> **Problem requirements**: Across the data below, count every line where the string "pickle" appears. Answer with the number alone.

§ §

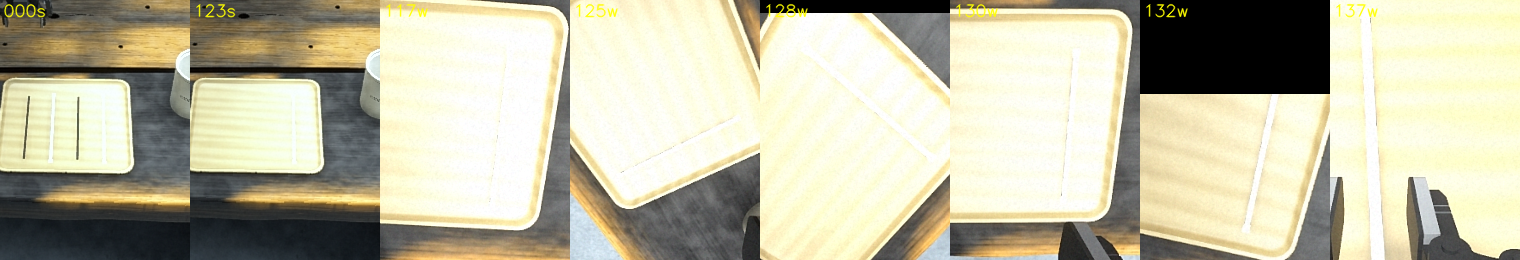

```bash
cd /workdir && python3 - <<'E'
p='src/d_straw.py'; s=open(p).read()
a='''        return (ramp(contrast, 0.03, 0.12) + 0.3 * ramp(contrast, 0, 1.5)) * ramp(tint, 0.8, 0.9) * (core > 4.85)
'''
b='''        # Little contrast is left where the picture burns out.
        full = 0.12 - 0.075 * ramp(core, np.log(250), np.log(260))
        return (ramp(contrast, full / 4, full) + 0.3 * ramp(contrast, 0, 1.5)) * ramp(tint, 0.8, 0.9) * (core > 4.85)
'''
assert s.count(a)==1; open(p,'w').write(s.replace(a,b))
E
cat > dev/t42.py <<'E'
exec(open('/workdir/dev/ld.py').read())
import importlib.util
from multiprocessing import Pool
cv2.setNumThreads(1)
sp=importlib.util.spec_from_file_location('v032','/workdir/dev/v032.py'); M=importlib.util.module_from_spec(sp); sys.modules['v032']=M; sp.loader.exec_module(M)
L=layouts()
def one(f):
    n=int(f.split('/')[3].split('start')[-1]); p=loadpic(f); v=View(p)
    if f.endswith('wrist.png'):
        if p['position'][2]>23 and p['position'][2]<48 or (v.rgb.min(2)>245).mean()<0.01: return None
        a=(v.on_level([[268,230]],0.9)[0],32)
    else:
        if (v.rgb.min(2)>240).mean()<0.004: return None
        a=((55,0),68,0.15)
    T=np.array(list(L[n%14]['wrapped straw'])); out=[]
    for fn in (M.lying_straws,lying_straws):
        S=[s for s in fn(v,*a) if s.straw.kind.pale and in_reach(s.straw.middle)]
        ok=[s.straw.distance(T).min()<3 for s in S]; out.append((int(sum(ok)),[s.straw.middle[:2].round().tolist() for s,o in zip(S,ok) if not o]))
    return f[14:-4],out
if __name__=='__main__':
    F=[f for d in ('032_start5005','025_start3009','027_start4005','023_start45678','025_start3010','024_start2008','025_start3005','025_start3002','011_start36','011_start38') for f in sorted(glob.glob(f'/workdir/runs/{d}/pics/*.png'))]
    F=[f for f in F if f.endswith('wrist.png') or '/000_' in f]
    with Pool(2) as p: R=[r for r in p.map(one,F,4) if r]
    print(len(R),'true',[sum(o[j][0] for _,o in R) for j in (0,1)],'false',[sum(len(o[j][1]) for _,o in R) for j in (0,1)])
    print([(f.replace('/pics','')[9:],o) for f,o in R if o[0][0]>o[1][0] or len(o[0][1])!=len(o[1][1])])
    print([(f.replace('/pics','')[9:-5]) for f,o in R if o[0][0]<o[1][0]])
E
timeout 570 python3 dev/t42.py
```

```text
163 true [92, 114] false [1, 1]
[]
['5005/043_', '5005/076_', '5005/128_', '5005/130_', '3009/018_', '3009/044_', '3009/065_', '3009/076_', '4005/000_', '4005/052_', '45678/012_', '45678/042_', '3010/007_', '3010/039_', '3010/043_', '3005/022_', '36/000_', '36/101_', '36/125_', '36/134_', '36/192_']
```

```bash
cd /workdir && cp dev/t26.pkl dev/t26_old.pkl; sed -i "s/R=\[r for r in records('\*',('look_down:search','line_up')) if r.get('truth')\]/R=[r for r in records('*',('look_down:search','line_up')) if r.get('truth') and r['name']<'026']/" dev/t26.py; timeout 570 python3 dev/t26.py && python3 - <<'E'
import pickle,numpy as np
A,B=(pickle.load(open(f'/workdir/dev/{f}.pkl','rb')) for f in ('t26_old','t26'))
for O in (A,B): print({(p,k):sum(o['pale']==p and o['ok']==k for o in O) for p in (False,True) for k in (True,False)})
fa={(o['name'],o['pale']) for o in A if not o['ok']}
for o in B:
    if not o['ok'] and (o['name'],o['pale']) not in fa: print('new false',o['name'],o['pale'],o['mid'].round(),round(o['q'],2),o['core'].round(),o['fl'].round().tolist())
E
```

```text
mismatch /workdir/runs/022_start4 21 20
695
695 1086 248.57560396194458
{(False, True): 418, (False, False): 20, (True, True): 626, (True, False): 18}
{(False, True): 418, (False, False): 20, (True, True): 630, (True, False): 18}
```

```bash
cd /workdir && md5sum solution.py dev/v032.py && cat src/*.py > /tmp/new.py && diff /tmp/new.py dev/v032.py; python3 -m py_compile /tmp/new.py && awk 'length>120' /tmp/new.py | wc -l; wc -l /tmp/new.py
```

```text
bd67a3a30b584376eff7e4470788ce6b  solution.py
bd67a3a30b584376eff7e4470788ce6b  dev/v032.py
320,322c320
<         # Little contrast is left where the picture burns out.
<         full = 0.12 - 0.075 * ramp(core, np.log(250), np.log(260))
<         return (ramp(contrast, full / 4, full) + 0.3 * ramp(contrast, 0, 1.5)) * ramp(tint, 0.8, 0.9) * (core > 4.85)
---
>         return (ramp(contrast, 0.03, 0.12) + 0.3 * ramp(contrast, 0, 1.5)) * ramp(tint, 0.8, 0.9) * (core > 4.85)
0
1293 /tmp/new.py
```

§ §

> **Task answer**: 2